Monument in Georgia, US

Fort Frederica National Monument, on St. Simons Island, Georgia, preserves the archaeological remnants of a fort and town built by James Oglethorpe between 1736 and 1748 to protect the southern boundary of the British colony of Georgia from Spanish raids. About 630 British troops were stationed at the fort.

A town of up to 1,000 colonial residents had grown up outside the fort; it was laid out following principles of the Oglethorpe Plan for towns in the Georgia Colony. The town was named Frederica, after Frederick, Prince of Wales, son of King George II, although the name was feminized to distinguish it from Fort Frederick in South Carolina.

==History==
During the 1600s, the Island of St. Simons was the site of two Spanish missions. The land that would eventually become the site of Fort Frederica was at one point inhabited by members of the Guale, who sided with the Spanish, yet due to aggression by the English and their Native American allies, the island was abandoned by 1683. In the early 18th century, Europeans called the land lying between British South Carolina and Spanish Florida the "Debatable Land". After the philanthropist James Oglethorpe founded the colony of Georgia in 1733 to provide a place where poor debtors could settle, colonists from England and Scotland, as well as refugees from the Electorate of the Palatinate, built Fort Frederica in 1736 to defend their new territory. The site is also notable as the home of John Wesley, founder of the Methodist Church, during several brief periods between 1736 and 1737. His brother, Charles Wesley, was the minister of the fort between March and May of 1736, before leaving in part due to a poor relationship with Oglethorpe and the settlers.
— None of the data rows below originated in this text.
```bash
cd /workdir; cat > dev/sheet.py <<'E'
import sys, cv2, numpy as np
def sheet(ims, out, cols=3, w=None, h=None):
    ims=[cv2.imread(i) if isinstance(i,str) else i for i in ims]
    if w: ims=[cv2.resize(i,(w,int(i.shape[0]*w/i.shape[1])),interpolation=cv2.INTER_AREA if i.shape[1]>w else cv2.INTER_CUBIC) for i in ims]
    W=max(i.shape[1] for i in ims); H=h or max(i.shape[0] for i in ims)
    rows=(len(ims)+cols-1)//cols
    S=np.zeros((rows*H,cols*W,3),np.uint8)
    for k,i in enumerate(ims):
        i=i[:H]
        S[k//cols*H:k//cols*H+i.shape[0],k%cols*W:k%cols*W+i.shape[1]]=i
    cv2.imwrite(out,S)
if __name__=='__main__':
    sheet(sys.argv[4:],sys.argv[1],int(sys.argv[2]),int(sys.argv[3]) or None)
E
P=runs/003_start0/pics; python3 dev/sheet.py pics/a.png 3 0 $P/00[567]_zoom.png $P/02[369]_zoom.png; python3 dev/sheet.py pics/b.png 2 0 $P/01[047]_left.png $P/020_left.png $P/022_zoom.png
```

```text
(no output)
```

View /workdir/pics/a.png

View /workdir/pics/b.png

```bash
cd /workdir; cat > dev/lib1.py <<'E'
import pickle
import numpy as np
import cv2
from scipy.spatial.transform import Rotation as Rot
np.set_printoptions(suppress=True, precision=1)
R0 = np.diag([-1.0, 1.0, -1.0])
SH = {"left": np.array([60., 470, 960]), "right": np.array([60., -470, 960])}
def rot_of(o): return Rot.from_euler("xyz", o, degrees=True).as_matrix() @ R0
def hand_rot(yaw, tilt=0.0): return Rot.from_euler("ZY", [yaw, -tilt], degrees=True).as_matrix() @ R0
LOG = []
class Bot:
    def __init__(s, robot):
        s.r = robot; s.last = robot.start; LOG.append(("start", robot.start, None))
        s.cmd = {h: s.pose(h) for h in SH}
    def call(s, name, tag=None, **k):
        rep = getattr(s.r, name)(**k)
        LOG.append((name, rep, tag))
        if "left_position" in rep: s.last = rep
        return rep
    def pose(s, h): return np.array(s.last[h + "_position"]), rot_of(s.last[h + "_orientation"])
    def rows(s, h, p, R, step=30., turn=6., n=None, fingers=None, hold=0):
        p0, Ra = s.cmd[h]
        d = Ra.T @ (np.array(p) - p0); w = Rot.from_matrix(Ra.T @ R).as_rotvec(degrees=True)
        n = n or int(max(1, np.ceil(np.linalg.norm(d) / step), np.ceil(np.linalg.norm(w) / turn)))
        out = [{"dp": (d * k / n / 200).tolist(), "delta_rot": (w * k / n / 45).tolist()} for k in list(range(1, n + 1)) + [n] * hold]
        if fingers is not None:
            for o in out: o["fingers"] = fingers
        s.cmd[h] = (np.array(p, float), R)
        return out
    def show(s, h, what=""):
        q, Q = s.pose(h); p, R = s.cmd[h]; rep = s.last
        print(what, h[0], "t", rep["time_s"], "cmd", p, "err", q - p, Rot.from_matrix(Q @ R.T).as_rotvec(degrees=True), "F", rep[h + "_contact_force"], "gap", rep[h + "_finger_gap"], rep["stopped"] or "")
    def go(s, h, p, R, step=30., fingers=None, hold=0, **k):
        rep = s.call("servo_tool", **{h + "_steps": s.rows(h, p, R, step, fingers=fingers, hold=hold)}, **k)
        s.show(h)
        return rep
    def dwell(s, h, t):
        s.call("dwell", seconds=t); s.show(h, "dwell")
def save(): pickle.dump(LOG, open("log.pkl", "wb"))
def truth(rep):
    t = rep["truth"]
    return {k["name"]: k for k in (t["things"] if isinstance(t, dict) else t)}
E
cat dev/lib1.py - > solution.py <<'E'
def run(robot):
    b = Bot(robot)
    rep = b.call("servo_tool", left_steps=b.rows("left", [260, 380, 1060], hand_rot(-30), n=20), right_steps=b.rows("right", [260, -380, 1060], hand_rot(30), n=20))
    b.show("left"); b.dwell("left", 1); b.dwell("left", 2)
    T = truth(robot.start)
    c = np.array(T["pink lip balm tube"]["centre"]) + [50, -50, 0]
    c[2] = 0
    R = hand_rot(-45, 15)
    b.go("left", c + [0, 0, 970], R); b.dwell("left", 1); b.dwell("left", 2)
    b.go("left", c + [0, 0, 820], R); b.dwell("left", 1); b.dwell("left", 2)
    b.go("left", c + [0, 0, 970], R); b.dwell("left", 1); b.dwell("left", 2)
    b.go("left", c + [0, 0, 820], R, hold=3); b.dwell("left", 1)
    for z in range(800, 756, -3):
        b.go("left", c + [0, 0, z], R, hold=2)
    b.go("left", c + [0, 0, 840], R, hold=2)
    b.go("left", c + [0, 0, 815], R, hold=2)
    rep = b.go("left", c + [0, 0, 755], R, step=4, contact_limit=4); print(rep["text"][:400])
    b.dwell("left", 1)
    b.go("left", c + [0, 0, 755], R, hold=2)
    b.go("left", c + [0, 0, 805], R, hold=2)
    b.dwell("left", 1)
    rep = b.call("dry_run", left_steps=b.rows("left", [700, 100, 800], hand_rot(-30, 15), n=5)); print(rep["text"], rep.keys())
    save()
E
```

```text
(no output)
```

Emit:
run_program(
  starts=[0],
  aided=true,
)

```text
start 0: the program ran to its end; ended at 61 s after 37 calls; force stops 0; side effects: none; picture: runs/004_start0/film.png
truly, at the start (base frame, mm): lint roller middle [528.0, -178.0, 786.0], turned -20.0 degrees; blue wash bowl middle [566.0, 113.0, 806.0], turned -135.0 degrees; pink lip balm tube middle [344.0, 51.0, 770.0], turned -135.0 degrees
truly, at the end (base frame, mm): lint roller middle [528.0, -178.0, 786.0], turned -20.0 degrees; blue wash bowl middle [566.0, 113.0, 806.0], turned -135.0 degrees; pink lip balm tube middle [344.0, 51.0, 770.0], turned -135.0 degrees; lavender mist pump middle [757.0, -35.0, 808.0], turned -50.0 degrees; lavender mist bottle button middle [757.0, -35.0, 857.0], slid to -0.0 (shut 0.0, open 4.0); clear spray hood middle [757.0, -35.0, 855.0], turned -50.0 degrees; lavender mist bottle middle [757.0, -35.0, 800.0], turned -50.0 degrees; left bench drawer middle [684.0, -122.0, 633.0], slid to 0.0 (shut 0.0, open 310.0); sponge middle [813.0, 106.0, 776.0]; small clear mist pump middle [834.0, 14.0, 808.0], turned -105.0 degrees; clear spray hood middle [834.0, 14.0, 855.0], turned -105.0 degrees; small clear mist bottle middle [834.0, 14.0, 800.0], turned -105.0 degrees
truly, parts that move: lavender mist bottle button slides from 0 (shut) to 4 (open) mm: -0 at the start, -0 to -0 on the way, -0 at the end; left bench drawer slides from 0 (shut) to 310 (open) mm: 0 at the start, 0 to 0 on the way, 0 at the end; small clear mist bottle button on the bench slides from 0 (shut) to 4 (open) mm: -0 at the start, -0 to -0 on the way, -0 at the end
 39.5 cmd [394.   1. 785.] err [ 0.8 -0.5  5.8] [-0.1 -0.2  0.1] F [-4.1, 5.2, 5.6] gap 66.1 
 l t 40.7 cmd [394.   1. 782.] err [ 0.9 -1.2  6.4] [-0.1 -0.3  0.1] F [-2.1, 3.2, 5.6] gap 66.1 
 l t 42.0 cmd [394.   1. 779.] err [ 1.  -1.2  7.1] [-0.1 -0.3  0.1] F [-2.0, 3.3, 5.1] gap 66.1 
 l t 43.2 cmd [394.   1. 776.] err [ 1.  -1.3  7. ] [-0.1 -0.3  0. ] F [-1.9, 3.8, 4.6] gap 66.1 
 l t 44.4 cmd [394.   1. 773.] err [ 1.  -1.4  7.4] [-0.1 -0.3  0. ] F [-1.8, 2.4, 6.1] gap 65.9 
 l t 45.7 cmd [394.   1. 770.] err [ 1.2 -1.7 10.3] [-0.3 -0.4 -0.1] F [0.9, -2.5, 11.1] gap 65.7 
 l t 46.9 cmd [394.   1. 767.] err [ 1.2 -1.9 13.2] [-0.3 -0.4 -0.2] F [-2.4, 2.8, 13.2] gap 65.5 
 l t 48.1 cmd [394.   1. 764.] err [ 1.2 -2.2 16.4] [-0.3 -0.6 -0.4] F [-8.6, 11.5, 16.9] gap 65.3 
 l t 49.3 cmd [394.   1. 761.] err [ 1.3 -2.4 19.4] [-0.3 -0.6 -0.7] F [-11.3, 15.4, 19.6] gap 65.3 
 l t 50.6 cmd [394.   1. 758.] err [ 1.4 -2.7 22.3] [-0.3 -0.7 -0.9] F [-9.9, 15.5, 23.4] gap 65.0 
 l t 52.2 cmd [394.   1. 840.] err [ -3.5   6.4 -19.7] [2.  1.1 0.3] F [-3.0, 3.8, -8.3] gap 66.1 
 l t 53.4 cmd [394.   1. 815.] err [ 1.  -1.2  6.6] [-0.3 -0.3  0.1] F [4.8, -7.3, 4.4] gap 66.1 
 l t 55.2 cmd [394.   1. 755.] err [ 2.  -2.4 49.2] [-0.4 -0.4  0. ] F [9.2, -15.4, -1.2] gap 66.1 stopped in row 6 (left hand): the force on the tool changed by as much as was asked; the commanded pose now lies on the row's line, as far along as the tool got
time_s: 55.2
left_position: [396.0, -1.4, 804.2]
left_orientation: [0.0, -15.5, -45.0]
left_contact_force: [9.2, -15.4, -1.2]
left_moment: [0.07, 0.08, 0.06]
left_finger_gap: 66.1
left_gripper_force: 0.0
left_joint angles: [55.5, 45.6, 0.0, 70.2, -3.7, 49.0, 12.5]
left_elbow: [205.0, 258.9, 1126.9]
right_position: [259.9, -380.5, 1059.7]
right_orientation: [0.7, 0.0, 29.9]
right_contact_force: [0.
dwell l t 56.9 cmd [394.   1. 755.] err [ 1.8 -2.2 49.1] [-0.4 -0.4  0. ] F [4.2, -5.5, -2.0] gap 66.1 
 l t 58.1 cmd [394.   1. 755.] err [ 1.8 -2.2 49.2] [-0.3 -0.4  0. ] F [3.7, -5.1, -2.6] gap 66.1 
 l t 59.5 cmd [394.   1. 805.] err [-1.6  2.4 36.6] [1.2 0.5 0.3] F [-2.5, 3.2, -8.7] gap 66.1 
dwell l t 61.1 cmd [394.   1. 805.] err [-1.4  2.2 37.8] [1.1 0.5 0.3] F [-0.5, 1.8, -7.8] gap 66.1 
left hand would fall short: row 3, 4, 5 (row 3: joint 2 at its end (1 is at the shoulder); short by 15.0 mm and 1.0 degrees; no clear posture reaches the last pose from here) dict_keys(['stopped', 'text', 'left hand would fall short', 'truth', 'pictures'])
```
In the 1742 battles of Bloody Marsh and Gully Hole Creek, forces under Oglethorpe successfully repulsed Spanish attempts to invade St. Simons Island. Afterward, the Spanish no longer threatened the colony; in 1749, the government disbanded the garrison at Frederica. Soon, the village fell into economic decline, and by 1755, it was mostly abandoned. The town survived a fire in 1758, but after a few more years, it was abandoned. Naturalist William Bartram visited the site in March of 1774 and though it was in ruins, he noted that there was still a small garrison there.

Fort Frederica was documented and authorized as a National Monument on May 26, 1936, under the Franklin D. Roosevelt administration during the Great Depression. During this period, the Works Progress Administration (WPA) sponsored numerous surveys of historic areas and buildings across the country to identify, document and protect the resources for the future, as well as to provide employment.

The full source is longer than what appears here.